Indépendamment des œuvres qu’il avait créées, le CNSA accorda son patronage et une aide financière à plusieurs organismes tels que la Société coopérative d’Avances et de Prêts instituée pour payer aux fonctionnaires de l’État en non-activité une partie de leur traitement et pour faire aux créanciers de l’État des avances sur les titres établissant leur droits ; la Ligue nationale belge contre la tuberculose qui établit des dispensaires dans tout le pays ou l’Union des Villes et Communes qui s’occupait de l’édification d’abris provisoires pour les familles dont les habitations avait été détruites. Enfin, le Département Secours subventionna plusieurs œuvres destinées à venir en aide aux prisonniers de guerre : l’Agence de renseignements pour les prisonniers de guerre et les internés, la Cantine du Soldat prisonnier ou la Caissette du Soldat belge qui organisaient l’envoi de colis à destination des Belges prisonniers en Allemagne.
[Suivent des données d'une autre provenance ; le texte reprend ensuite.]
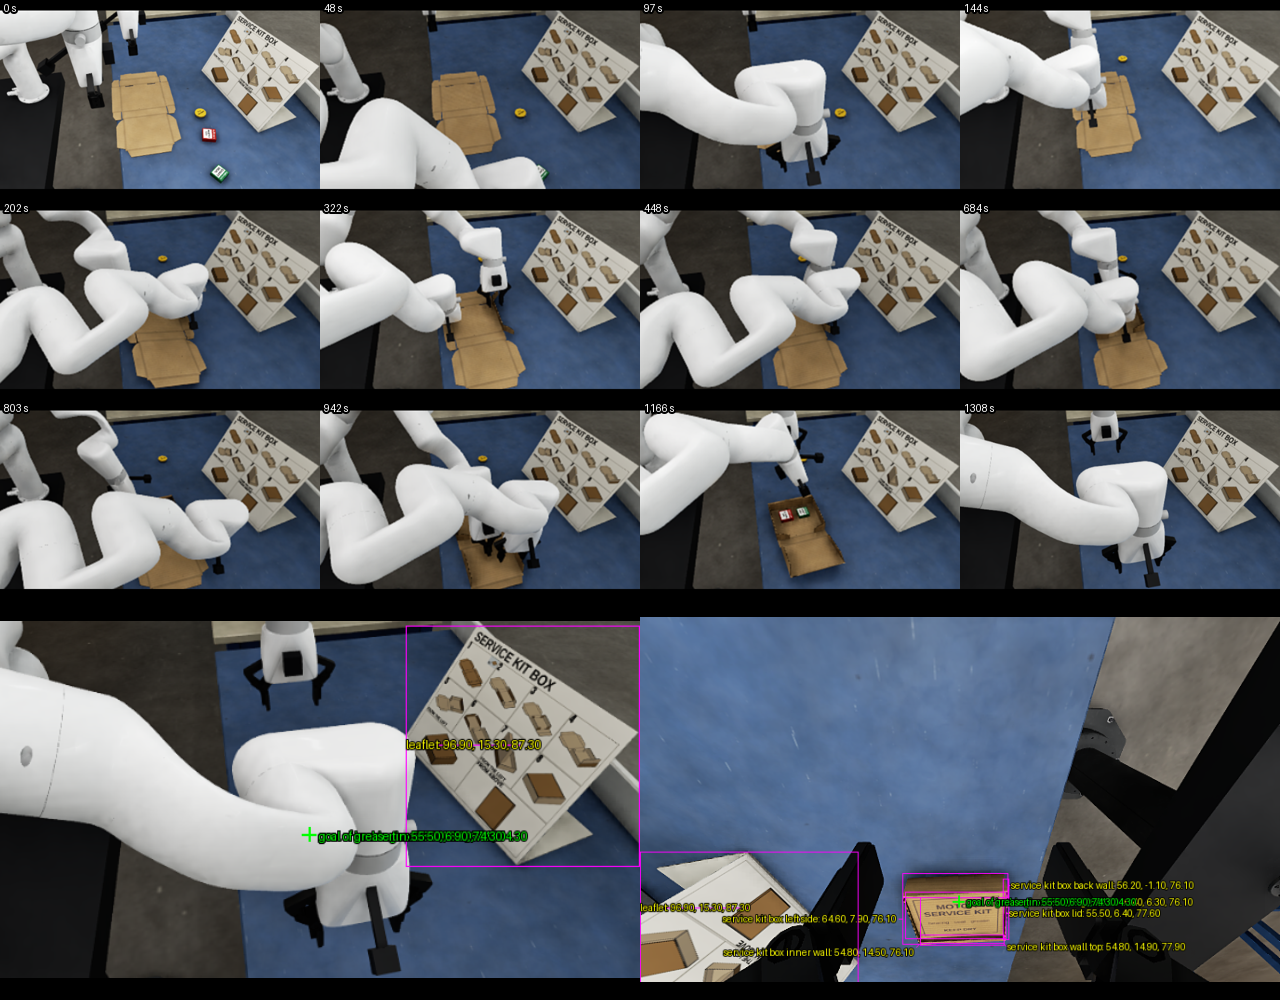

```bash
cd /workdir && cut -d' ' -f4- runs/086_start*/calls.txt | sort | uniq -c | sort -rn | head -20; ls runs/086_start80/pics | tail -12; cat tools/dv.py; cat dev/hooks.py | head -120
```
La Section agricole disposait d’une grande autonomie. Présidée par Emile Tibbaut, vice-président de la Chambre des Représentants et président du Conseil supérieur de l’Agriculture, elle occupait les locaux qui abritaient le Département Alimentation au 66 de la Rue des Colonies, à Bruxelles. Dotée d’un bureau permanent et de sections locales établies auprès de chacun des comités provinciaux, la Section agricole constitua en son sein des commissions spéciales appelées à étudier des questions déterminées. Parmi celles-ci, on peut citer la Commission de l’Economie alimentaire ou la Ligue de Défense contre la Fraude.